Le Tribunal Administratif de Montreuil a rejeté la requête de M. B..., qui demandait l'attribution d'un logement suite à une décision favorable de la commission de médiation du droit au logement opposable de juin 2023. La requête, enregistrée en août 2025, a été jugée manifestement irrecevable car tardive, en application de l'article R. 778-2 du code de justice administrative. Le délai de recours de quatre mois expirait en avril 2024, et la demande déposée plus d'un an après était hors délai.
Texte intégral
Vu la procédure suivante :
Par une requête enregistrée le 4 août 2025, M. A... B... demande au Tribunal d’enjoindre au préfet de lui attribuer un logement répondant à ses besoins et capacités en application de la décision favorable de la commission de médiation du droit au logement opposable de la Seine-Saint-Denis du 7 juin 2023.
Vu les autres pièces du dossier.
Vu :
- le code de la construction et de l’habitation ;
- le code de justice administrative.
Considérant ce qui suit :
1. Aux termes du 4° de l’article R. 222-1 du code de justice administrative, les premiers vice-présidents des tribunaux administratifs peuvent, par ordonnance, « rejeter les requêtes manifestement irrecevables, lorsque la juridiction n'est pas tenue d'inviter leur auteur à les régulariser (…) ». Cette procédure ne nécessite ni instruction contradictoire préalable, ni convocation d’une audience.

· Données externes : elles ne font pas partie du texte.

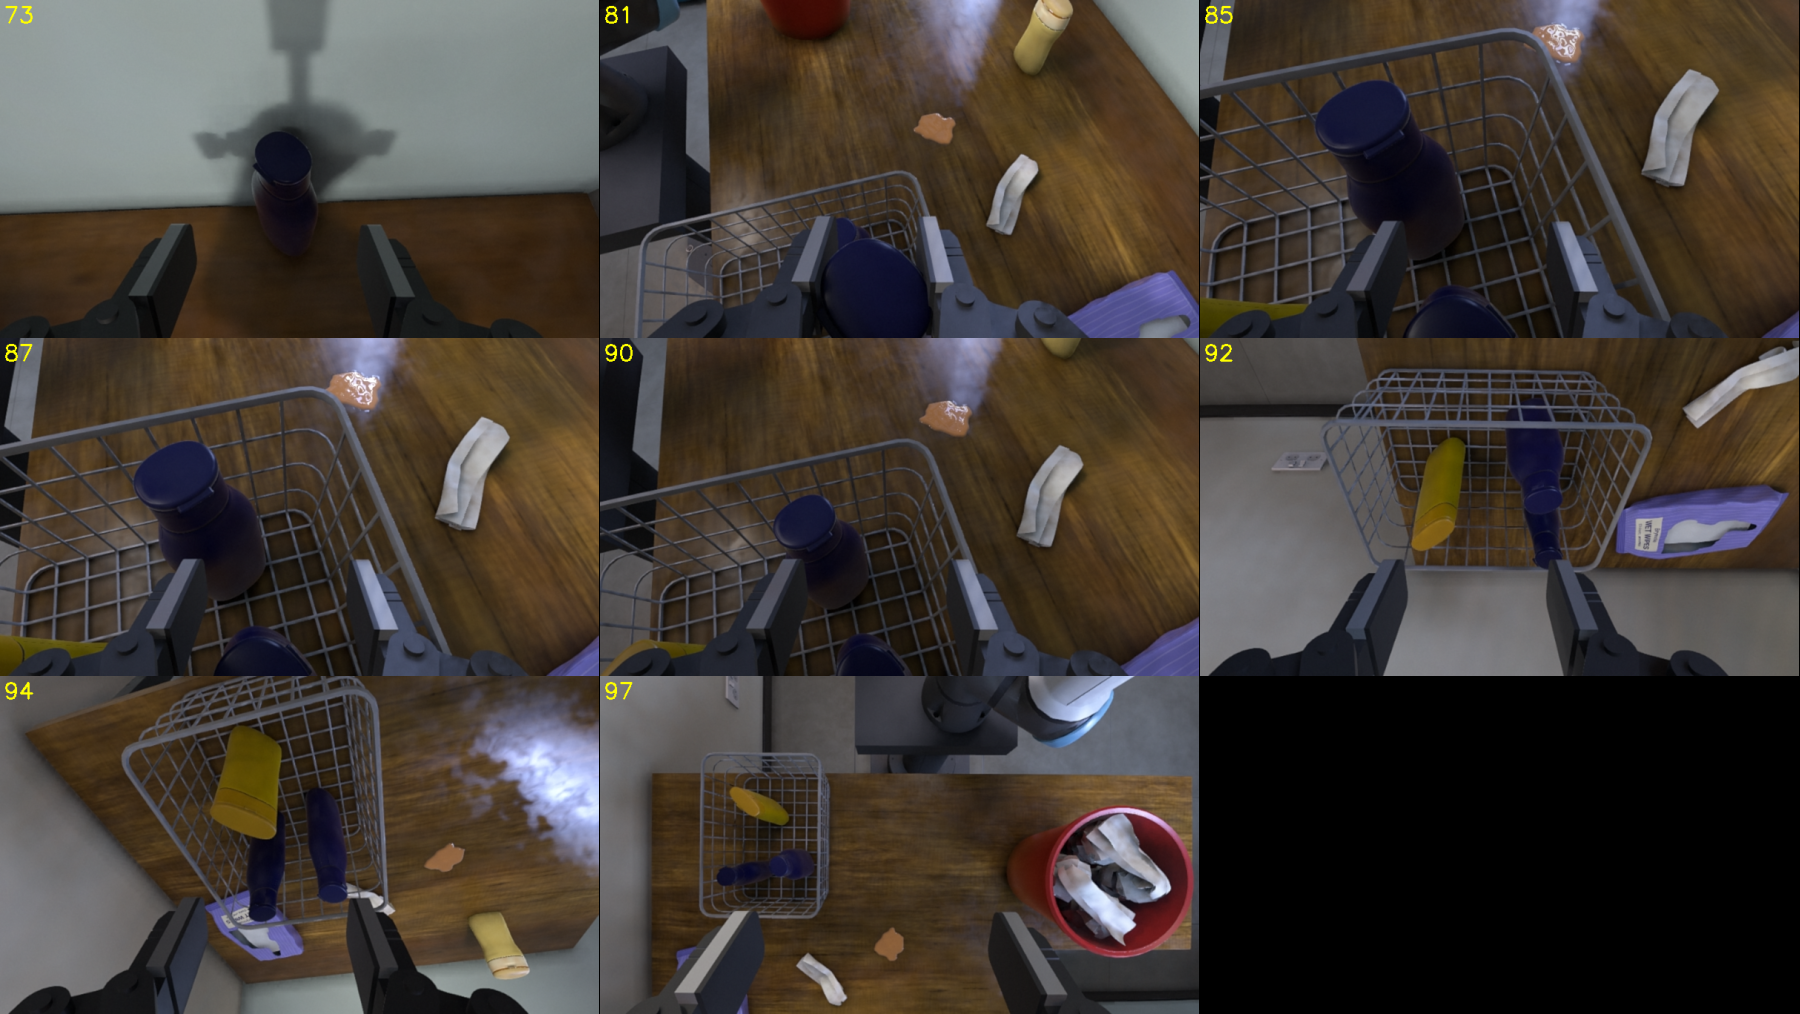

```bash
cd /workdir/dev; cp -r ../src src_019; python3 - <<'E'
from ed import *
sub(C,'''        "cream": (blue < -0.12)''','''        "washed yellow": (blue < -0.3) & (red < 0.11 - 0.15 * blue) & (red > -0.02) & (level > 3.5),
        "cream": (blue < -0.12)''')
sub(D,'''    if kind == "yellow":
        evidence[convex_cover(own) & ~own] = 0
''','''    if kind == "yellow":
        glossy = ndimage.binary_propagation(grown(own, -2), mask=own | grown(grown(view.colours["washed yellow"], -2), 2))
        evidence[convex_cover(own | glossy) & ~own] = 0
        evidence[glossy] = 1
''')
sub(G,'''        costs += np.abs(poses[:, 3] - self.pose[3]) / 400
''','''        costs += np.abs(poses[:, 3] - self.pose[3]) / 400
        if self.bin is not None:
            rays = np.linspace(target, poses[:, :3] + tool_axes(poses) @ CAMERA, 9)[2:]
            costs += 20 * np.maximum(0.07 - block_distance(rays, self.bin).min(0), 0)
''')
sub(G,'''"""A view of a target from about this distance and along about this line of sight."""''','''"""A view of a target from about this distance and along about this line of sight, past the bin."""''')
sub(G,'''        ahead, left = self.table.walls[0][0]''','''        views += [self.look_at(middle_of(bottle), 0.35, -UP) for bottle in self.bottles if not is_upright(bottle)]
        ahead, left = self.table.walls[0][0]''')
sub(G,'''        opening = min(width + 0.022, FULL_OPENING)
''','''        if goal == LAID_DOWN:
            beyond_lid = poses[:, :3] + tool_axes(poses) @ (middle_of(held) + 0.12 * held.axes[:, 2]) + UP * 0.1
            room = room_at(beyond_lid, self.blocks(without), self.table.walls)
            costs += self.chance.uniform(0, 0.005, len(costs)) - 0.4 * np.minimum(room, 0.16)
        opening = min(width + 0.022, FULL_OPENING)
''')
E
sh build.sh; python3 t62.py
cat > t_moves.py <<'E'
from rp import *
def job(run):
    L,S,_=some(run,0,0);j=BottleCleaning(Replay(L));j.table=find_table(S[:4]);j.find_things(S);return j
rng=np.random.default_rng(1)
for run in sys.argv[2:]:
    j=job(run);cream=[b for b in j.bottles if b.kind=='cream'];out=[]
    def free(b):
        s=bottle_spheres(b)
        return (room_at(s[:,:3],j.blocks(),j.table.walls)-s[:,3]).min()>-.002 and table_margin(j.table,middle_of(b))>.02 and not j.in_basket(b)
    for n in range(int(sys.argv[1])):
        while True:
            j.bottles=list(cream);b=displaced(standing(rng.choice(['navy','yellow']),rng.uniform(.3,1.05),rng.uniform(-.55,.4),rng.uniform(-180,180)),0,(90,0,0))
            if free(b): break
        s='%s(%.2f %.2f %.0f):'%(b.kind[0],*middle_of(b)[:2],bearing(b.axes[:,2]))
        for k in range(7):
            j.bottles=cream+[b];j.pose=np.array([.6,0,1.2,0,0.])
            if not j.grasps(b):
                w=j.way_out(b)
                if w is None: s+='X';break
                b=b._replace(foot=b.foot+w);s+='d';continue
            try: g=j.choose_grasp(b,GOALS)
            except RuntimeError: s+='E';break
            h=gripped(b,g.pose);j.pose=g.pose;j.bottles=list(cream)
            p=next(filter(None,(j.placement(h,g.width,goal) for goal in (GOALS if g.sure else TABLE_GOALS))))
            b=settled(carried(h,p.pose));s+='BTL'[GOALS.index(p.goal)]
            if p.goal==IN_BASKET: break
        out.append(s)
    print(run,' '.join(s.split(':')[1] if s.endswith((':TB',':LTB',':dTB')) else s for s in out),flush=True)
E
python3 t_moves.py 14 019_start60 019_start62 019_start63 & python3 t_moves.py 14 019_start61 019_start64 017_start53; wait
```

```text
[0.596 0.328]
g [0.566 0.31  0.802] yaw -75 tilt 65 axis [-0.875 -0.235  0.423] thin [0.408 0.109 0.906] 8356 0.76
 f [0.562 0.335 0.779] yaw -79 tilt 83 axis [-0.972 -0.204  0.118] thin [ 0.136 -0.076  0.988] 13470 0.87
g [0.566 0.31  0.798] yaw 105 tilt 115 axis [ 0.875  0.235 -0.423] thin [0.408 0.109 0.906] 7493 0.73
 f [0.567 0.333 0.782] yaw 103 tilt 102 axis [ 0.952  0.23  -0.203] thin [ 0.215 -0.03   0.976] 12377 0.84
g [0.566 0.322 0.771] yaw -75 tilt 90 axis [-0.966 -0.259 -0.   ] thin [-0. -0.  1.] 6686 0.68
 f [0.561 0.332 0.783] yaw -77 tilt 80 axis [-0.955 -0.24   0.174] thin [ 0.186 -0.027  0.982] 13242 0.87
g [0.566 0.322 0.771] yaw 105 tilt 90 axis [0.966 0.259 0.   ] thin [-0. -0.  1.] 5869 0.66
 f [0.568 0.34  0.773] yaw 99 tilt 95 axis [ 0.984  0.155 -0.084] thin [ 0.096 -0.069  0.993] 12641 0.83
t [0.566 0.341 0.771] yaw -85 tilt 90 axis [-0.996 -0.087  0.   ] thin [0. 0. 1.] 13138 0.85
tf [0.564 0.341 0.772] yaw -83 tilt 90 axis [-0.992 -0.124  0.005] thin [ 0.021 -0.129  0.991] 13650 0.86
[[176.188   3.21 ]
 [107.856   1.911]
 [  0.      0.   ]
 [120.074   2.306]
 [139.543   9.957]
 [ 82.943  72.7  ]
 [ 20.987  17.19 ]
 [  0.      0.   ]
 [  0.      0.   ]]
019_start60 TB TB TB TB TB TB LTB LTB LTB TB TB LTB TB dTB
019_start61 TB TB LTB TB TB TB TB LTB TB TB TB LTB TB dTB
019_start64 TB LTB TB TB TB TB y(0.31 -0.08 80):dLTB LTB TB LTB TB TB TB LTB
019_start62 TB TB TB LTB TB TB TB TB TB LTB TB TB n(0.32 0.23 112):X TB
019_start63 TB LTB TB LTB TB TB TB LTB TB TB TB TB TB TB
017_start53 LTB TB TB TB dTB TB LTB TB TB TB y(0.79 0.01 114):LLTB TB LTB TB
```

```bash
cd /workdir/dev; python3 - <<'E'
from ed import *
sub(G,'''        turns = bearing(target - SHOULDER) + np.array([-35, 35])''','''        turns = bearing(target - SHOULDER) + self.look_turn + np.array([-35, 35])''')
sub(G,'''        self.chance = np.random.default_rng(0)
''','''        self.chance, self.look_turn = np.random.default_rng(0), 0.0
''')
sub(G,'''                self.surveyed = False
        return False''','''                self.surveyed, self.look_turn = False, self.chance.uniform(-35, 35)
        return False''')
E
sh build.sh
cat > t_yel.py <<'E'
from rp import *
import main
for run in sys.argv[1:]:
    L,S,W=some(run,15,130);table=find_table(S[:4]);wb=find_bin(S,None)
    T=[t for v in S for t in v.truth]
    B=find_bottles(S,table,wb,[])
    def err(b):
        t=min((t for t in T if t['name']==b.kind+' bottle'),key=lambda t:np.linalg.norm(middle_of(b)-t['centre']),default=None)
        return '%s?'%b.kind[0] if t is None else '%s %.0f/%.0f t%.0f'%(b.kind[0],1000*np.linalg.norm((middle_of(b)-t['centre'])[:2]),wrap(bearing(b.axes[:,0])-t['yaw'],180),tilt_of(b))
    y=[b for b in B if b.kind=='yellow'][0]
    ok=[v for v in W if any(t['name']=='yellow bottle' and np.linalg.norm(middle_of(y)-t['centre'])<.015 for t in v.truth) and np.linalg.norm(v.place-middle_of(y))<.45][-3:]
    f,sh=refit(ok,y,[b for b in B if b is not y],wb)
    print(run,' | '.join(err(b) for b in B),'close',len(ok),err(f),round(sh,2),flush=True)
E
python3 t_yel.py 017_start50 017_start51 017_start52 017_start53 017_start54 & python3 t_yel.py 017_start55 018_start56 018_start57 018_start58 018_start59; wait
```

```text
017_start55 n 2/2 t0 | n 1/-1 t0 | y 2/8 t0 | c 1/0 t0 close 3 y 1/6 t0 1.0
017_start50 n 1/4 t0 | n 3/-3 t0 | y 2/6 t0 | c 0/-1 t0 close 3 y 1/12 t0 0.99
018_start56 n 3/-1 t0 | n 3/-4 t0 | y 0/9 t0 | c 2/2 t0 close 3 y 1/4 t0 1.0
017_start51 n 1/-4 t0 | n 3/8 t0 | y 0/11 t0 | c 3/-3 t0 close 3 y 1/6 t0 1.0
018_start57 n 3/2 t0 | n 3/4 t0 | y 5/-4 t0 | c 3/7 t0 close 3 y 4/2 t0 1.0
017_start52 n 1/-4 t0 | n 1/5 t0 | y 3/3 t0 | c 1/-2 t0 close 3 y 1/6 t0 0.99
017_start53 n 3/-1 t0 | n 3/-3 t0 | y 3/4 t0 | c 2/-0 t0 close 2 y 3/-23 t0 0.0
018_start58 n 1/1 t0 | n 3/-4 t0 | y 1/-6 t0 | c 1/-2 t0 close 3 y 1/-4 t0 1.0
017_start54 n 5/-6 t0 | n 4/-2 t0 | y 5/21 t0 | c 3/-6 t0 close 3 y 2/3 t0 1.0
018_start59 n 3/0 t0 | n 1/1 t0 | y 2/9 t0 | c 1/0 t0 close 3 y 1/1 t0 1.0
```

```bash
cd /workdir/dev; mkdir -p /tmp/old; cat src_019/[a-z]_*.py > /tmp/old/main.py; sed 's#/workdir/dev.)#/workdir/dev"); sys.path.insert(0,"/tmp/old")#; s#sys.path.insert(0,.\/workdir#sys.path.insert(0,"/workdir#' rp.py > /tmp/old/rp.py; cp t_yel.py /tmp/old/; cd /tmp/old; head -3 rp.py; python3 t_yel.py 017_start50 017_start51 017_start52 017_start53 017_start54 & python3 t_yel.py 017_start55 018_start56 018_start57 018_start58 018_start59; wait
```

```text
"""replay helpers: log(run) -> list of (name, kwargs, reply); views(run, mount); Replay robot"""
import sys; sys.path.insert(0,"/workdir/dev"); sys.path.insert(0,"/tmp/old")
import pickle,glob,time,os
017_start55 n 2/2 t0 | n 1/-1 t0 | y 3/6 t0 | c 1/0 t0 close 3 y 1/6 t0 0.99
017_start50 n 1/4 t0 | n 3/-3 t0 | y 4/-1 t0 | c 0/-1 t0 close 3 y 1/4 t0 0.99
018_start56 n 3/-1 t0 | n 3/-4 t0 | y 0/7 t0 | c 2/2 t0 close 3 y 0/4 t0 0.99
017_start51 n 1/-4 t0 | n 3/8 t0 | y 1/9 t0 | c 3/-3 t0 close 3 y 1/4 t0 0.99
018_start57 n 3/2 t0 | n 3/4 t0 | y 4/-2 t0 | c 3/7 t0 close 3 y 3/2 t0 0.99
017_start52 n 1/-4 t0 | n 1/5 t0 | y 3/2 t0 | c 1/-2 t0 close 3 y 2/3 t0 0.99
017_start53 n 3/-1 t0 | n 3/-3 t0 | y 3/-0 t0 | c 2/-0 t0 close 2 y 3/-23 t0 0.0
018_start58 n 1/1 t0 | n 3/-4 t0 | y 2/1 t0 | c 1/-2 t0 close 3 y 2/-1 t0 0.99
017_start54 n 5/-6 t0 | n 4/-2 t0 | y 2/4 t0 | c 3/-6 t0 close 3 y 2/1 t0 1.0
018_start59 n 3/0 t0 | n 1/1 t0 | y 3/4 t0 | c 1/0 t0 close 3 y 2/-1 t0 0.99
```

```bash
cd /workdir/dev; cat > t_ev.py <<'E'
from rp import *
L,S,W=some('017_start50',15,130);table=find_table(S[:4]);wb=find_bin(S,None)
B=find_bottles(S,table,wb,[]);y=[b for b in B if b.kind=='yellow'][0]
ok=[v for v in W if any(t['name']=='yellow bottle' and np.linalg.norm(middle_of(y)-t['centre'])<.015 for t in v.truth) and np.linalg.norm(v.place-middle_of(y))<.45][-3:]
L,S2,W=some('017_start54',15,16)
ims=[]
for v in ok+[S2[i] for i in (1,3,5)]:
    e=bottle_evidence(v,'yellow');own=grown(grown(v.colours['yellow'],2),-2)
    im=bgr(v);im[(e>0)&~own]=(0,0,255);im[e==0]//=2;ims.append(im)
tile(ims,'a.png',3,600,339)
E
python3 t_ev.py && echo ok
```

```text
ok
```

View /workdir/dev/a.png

2. Aux termes de l’article R. 778-2 du même code : « Les requêtes mentionnées à l'article R. 778-1 sont présentées dans un délai de quatre mois à compter de l'expiration des délais prévus aux articles R. 441-16-1, R. 441-17 et R. 441-18 du code de la construction et de l'habitation (…) ».
3. La demande de logement présentée par M. B... a été reconnue prioritaire par la commission de médiation du droit au logement opposable de la Seine-Saint-Denis le 7 juin 2023. Il pouvait donc saisir le Tribunal, notamment si aucune offre de logement ne lui était faite, à compter du 7 décembre 2023 et ce jusqu’au 8 avril 2024. Or, la requête de M. B... n’a été déposée au Tribunal que le 4 août 2025. Elle est donc tardive. Pour cette raison, la requête de M. B... est manifestement irrecevable et doit être rejetée par ordonnance.
ORDONNE :
Article 1er : La requête de M. B... est rejetée.
Article 2 : La présente ordonnance sera notifiée à M. A... B....
Fait à Montreuil, le 23 octobre 2025.
Le premier vice-président,
P. Le Garzic
La République mande et ordonne au ministre de la ville et du logement en ce qui le concerne ou à tous commissaires de justice à ce requis en ce qui concerne les voies de droit commun contre les parties privées, de pourvoir à l'exécution de la présente décision.